We found that the presence of intact ELM and an intact IS/OS correlated significantly with the retinal sensitivity. Oishi et al29 found a strong correlation between ELM status and visual acuity that was higher than that with the IS/OS in a cohort of patients with age-related macular degeneration (AMD). The status of the ELM was the most important factor for visual acuity. In RP, it is possible that, in addition to the IS/OS, the ELM is a marker of photoreceptor integrity. Progressive degeneration of photoreceptors may lead to loss of inner retinal structures, and loss of ELM may indicate a severe degree of damage.

In a similar study, Itoh et al28, 30 found a significant correlation between the presence of an intact COST line and visual recovery in patients who underwent surgery for macular hole. In an earlier study, Srinivasan et al32 had shown that the cone outer segment lengths were greatest in the foveola and decreased with increasing eccentricity. We did not find a significant association between the COST layer and the retinal sensitivity.
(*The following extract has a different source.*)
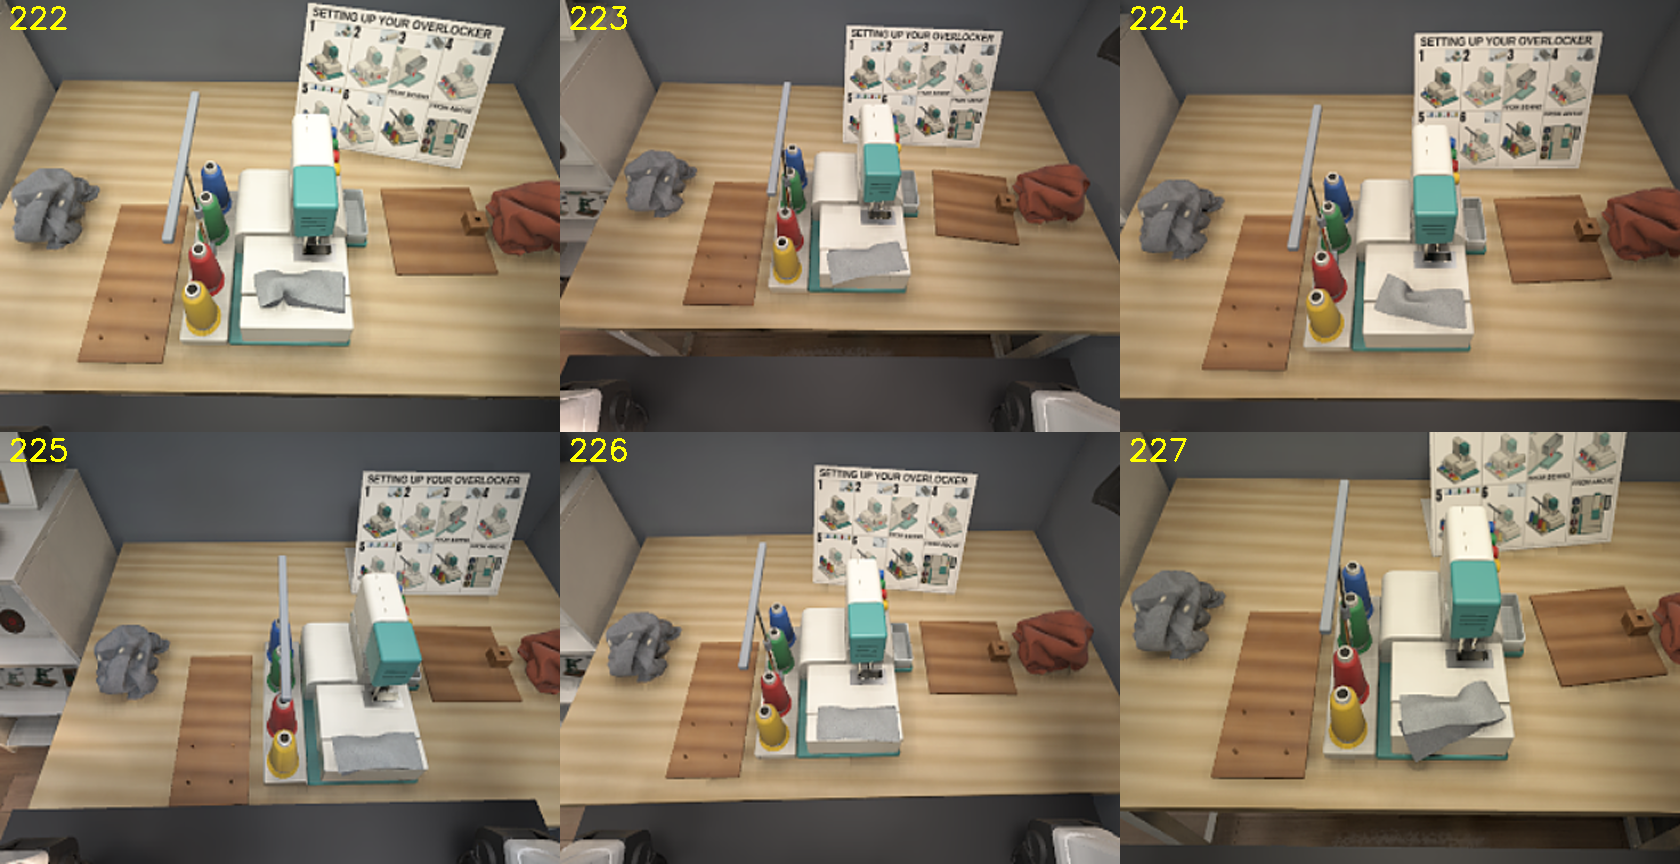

Functional mapping of the macula is essential in retinal degenerative diseases. It allows us a window of opportunity to treat before permanent structural damage occurs. It also helps select patients with early functional loss in whom there are better chances of success with an experimental therapy and help efficient monitoring of the effectiveness of any therapy in RP. Although visual acuity is considered to be the standard primary end point in clinical trials of retinal diseases, it is important that other end points be considered in diseases like RP. This study is one such an attempt to identify surrogate end points, which may be useful to monitor future therapies. Sugawara et al9 have established that macular sensitivity determined by microperimetry may be a good predictor of quality of life in RP patients with relatively good vision. Quality of life needs to be an important consideration when future clinical trials and pharmaceutical regulations are considered.

Studies like this help us understand better the structural changes that occur in RP. It would be interesting to study the natural course of the disease and assess the rate of functional loss vis-à-vis the morphological changes in the structure. This may be an important consideration for pharmaceutical interventions. Our study is an attempt to establish the markers that may help identify early structural damage before functional loss is noted. This may further help us understand how soon we need to intervene in the course of the disease for it to prevent irretrievable visual loss. Identifying these markers is important in formulating the inclusion and exclusion criterla for clinical trials in RP.

It is hard to predict whether functional changes precede structural changes in RP. A co-registration of the MAIA and SD-OCT shows the early functional changes associated with micro-structural alterations. Issa et al27 suggested that micro-structural alterations precede functional loss, and high-resolution retinal imaging can detect this. If structural changes do precede functional loss, and it is possible to detect these changes on a high-definition imaging device, this would be of vital importance in patients with RP, as it would mean that therapy can be offered to these patients before they notice a functional visual loss. Adaptive optics may be one such imaging device that may pick up ultrafine structural changes.33 A structure function correlation between adaptive optics and microperimetry may be useful to detect the earliest structural changes in RP and other such degenerative retinal disorders.

Our study has limitations. The sample size was small, and it was a cross-sectional study. We did not have the results of genetic studies of these patients.

There is a continuous need to detect degenerative diseases like RP in its earliest stage, when therapy may be most useful and before irreversible damage has occurred. Studies like ours try to identify surrogate end points to monitor response to clinical trials before true functional loss has occurred.